Ancient and Midrashic texts attempt to explain Joseph’s actions to his brothers and his father.  The Biblical text tells us that Joseph ‘was pretty person and pretty to look at’ (39:6). The exact words in Hebrew are only used one other time in the Bible regarding his mother Rachel. A Midrash says of Joseph that after he was promoted by Potiphar he said ‘Now I have to admit I’m doing fine’. (9) It continues that Joseph ‘became pretty [not was pretty] . . . was like a man sitting in the market place daubing his eyes and smoothing back his hair . . . and saying ‘I am quite the man’. The Testament of Joseph states ‘and He [God] gave me also beauty as a flower, beyond the beautiful ones of Israel’. (10) One Targum’s translation of Jacob’s deathbed blessing of Joseph (49:22), is ‘And when [the Egyptian sages] praised you [Joseph], the daughters of the rulers [of Egypt] would walk along the walls and cast down in front of you bracelets and golden ornaments so that you might look at them’. (11)  All these ancient texts suggest that Joseph was quite aware of his beauty and in some that he enhanced his looks. That is precisely the ancient meaning of narcissism. (12)

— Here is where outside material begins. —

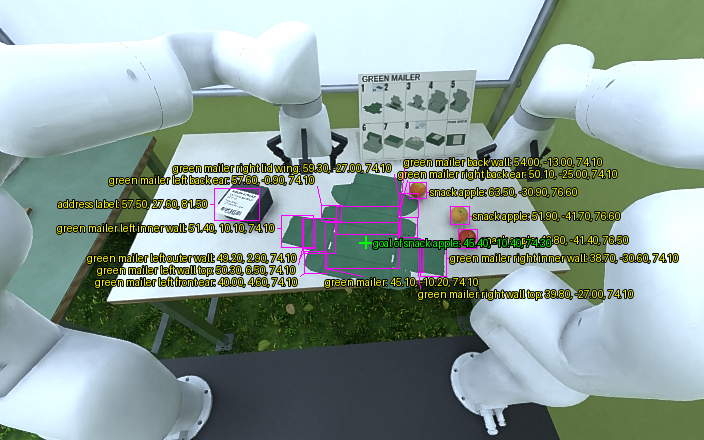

(1) As suggested by Thomas Mann in ‘Joseph and his Brothers’ (London, Penguin Books, 1978).

(2)  Sternberg, Meir, The Poetics of Biblical Narrative (Indiana University Press, Bloomington, 1985)  pg. 161.

(3) Herbert, Joseph and the Surprising Choice of God, quoted in Fung, Y.W., Victim and Victimizer, JSOT, Sheffield, 2000, pg. 176.

(4) Turner, L.A., Announcement of Plot in Genesis, (JSOT, 96, Sheffield, 1990) pg. 162.

(5) Turner, pg. 162.

(6) O’Brien, The Contribution of Judah’s Speech to the Characterization of Joseph, CBQ, Vol. 59, #3, July 1997, pg. 445.

(7) Joseph names his first child Manasseh means 'to forget my hardship and my parental home' (41:51).

(8) Rabbi Simon bar Gamaliel said no one ever honored his father as did Esau, (Midrash Rabbah, Deuteronomy, Translated by J. Abramowitz, (Soncino, London, 1961) I-15, pg. 16-18.) That is why Esau is given priority when Jacob and he bury Isaac (25:9).

(9) Midrash Genesis Rabba 87:4.

(10) Testament of Joseph (18:4), quoted in Kugel, Tradition, pg. 69. In Islamic tradition Joseph and Ms. Potiphar named Zulaykha, is a perennial love story. During marriage ceremonies the story of love and beauty represented by Joseph and Zulayka is seen as divinely inspired. Even today Joseph is a great prophetic hero in Muslim topology.

(11) Targum Jonathan, quoted in Kugel, pg. 281.

(12) The Greek god-like narcissus looked at himself in the mirror of a river and fell in self-absorbed love with his own beauty.